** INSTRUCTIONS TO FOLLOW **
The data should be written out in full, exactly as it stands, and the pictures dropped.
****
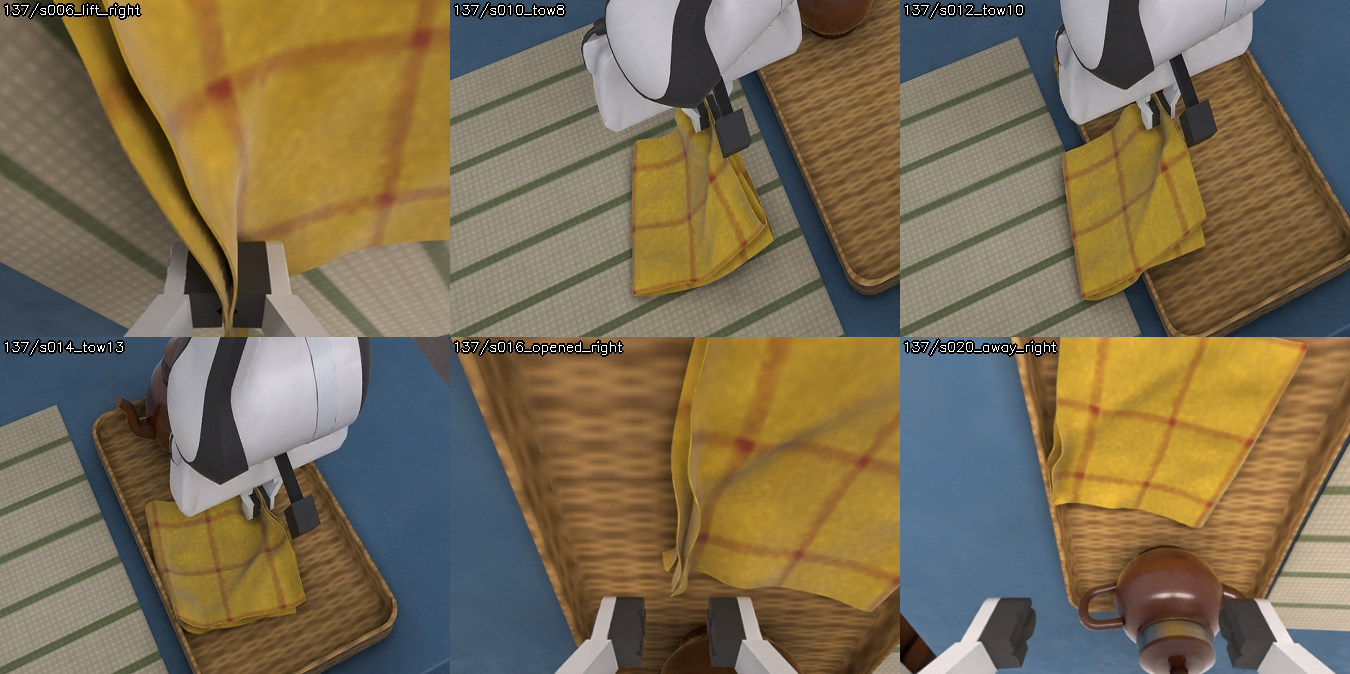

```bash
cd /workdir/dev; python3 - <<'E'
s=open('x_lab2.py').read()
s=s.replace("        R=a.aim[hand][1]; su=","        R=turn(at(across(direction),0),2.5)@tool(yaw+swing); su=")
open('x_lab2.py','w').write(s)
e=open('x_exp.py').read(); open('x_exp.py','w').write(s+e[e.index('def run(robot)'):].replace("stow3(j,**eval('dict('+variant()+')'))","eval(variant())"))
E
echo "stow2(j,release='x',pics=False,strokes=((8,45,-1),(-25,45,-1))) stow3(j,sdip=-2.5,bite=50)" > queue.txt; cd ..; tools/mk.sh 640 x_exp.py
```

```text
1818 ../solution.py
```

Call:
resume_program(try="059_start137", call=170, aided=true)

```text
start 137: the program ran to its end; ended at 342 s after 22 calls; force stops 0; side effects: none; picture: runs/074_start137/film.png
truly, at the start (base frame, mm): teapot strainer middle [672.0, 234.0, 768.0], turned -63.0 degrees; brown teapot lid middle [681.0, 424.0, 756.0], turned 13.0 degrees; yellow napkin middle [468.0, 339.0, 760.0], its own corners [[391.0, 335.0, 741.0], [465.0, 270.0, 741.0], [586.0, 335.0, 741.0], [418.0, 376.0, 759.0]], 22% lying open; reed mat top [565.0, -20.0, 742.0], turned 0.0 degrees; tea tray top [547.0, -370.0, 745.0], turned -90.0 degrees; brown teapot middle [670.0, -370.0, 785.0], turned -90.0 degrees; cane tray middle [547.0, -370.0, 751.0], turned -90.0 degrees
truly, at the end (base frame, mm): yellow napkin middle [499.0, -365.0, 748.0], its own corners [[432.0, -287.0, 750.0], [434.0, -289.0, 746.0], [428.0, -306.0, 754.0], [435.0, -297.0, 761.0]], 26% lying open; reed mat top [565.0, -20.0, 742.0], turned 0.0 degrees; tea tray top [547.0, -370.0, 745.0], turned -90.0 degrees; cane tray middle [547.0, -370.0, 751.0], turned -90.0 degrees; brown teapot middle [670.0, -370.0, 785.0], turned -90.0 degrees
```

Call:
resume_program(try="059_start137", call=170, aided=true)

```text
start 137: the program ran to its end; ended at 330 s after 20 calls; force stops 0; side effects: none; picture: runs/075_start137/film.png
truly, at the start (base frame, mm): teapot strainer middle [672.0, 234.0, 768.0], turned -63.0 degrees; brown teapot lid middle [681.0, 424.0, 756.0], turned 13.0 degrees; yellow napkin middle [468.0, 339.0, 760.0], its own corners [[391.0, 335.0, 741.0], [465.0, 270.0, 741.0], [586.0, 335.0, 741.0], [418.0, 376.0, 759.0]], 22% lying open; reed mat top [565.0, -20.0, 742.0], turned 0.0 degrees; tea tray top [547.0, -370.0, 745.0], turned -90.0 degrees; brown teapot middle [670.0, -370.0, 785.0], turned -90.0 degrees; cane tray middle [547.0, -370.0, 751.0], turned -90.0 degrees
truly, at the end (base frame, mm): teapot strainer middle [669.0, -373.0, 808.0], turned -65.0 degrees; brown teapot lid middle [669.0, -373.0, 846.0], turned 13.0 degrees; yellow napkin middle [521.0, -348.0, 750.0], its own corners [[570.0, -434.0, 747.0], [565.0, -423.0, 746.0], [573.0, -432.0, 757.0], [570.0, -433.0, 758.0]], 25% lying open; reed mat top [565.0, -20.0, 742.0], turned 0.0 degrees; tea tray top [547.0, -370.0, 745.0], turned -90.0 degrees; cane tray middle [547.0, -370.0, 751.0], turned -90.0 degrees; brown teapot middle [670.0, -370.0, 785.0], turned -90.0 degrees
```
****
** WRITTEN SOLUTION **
```bash
cd /workdir/dev; python3 - <<'E'
s=open('x_lab2.py').read()
s=s.replace("        R=a.aim[hand][1]; su=","        R=turn(at(across(direction),0),2.5)@tool(yaw+swing); su=")
open('x_lab2.py','w').write(s)
e=open('x_exp.py').read(); open('x_exp.py','w').write(s+e[e.index('def run(robot)'):].replace("stow3(j,**eval('dict('+variant()+')'))","eval(variant())"))
E
echo "stow2(j,release='x',pics=False,strokes=((8,45,-1),(-25,45,-1))) stow3(j,sdip=-2.5,bite=50)" > queue.txt; cd ..; tools/mk.sh 640 x_exp.py
```

```text
1818 ../solution.py
```

Call:
resume_program(try="059_start137", call=170, aided=true)

```text
start 137: the program ran to its end; ended at 342 s after 22 calls; force stops 0; side effects: none; picture: runs/074_start137/film.png
truly, at the start (base frame, mm): teapot strainer middle [672.0, 234.0, 768.0], turned -63.0 degrees; brown teapot lid middle [681.0, 424.0, 756.0], turned 13.0 degrees; yellow napkin middle [468.0, 339.0, 760.0], its own corners [[391.0, 335.0, 741.0], [465.0, 270.0, 741.0], [586.0, 335.0, 741.0], [418.0, 376.0, 759.0]], 22% lying open; reed mat top [565.0, -20.0, 742.0], turned 0.0 degrees; tea tray top [547.0, -370.0, 745.0], turned -90.0 degrees; brown teapot middle [670.0, -370.0, 785.0], turned -90.0 degrees; cane tray middle [547.0, -370.0, 751.0], turned -90.0 degrees
truly, at the end (base frame, mm): yellow napkin middle [499.0, -365.0, 748.0], its own corners [[432.0, -287.0, 750.0], [434.0, -289.0, 746.0], [428.0, -306.0, 754.0], [435.0, -297.0, 761.0]], 26% lying open; reed mat top [565.0, -20.0, 742.0], turned 0.0 degrees; tea tray top [547.0, -370.0, 745.0], turned -90.0 degrees; cane tray middle [547.0, -370.0, 751.0], turned -90.0 degrees; brown teapot middle [670.0, -370.0, 785.0], turned -90.0 degrees
```

Call:
resume_program(try="059_start137", call=170, aided=true)

```text
start 137: the program ran to its end; ended at 330 s after 20 calls; force stops 0; side effects: none; picture: runs/075_start137/film.png
truly, at the start (base frame, mm): teapot strainer middle [672.0, 234.0, 768.0], turned -63.0 degrees; brown teapot lid middle [681.0, 424.0, 756.0], turned 13.0 degrees; yellow napkin middle [468.0, 339.0, 760.0], its own corners [[391.0, 335.0, 741.0], [465.0, 270.0, 741.0], [586.0, 335.0, 741.0], [418.0, 376.0, 759.0]], 22% lying open; reed mat top [565.0, -20.0, 742.0], turned 0.0 degrees; tea tray top [547.0, -370.0, 745.0], turned -90.0 degrees; brown teapot middle [670.0, -370.0, 785.0], turned -90.0 degrees; cane tray middle [547.0, -370.0, 751.0], turned -90.0 degrees
truly, at the end (base frame, mm): teapot strainer middle [669.0, -373.0, 808.0], turned -65.0 degrees; brown teapot lid middle [669.0, -373.0, 846.0], turned 13.0 degrees; yellow napkin middle [521.0, -348.0, 750.0], its own corners [[570.0, -434.0, 747.0], [565.0, -423.0, 746.0], [573.0, -432.0, 757.0], [570.0, -433.0, 758.0]], 25% lying open; reed mat top [565.0, -20.0, 742.0], turned 0.0 degrees; tea tray top [547.0, -370.0, 745.0], turned -90.0 degrees; cane tray middle [547.0, -370.0, 751.0], turned -90.0 degrees; brown teapot middle [670.0, -370.0, 785.0], turned -90.0 degrees
```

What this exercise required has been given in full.